Atchison, Topeka & Santa Fé Railroad v. Schroeder

47 Kan. 315 | Kan. | 1891

The opinion of the court was delivered by

Valentine, J.:

This present action was commenced by Jacob Schroeder against the Atchison, Topeka & Santa Fé Railroad Company for $5,000 as damages for personal injuries. It was tried in the court below upon the first count of the plaintiff’s amended petition and the defendant’s answer, and judgment was rendered in favor of the plaintiff and against the defendant for $3,000 and costs, and the defendant, as plaintiff in error, now complains. The evidence of the plaintiff below fairly tended to prove the allegations of that part of his amended petition upon which his case was tried, and we have nothing to do with the other part of his petition, to wit, the second count. Much of the plaintiff’s evidence, however, was contradicted by the evidence of the defendant.
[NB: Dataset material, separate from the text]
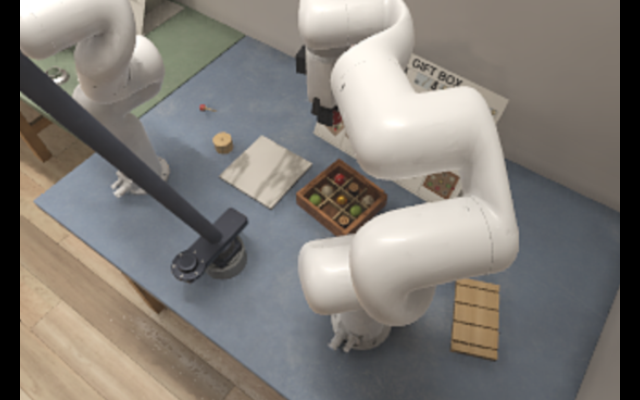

The plaintiff’s evidence showed that he was the section foreman of section 4CX of the “El Dorado branch” of the defendant’s railroad; that George J. Lockie was the roadmaster under whom he worked and received his orders; that John Faust was a section-hand working under the plaintiff and subject to his orders. The *320injury of which the plaintiff complains occurred on February 17, 1886, substantially as follows: The plaintiff and Faust were unloading five railroad rails from what the witnesses call a “push car,” and while unloading the last rail, the plaintiff holding one end and Faust the other, Faust threw, or in some manner let fall, his end while the plaintiff was holding his, and the plaintiff’s end struck him in the lower part of his abdomen and produced a rupture; and this is the injury of which he complains. The plaintiff testified that the handling of these rails was a part of his duties as section foreman; that he was required by the roadmaster, George J. Lockie, to perform all his duties as section foreman with only one assistant, to wit, Jóhn Faust; that one assistant only was not sufficient; and that the handling of these rails in the manner in which he was required to handle them was dangerous and hazardous. The roadmaster, however, George J. Lockie, who at the time of the trial resided in California, and whose deposition was read in evidence on the trial, testified among other things as follows:

“While thus employed as such roadmaster I was acquainted with the plaintiff, Jacob Schroeder, who was a section-foreman under my orders, and in charge of section No. 4CX of said road, that being the first section north of the city of El Dorado. I never either ordered or requested Mr. Schroeder to change rails or to replace rails of said road with the help of only one man, b,ut on the contrary, whenever there was work of that kind to be done by him I sent him whatever assistance he required. During the years that I have mentioned, that is while I was in charge of the “ElDorado branch” as road-master, it was customary for us to reduce the section force during the fall and winter months, and at times Mr. Schroeder only had one man regularly with him on his section, but, as I have already stated, whenever it became necessary from any cause to remove or replace rails, he was furnished with sufficient help, either by hiring an additional force for the time being, or by sending him men from some of the other sections of the road to aid him in making such changes of rails as might be necessary. In fact, Mr. Schroeder and all the other section foremen of that branch had general standing orders and authority from me to call upon each other for assistance whenever such assistance was in their judgment necessary, for *321the purpose of changing or replacing rails, or doing any other work that rendered necessary or proper more force than such foreman might have under his immediate charge.and direction at the time.”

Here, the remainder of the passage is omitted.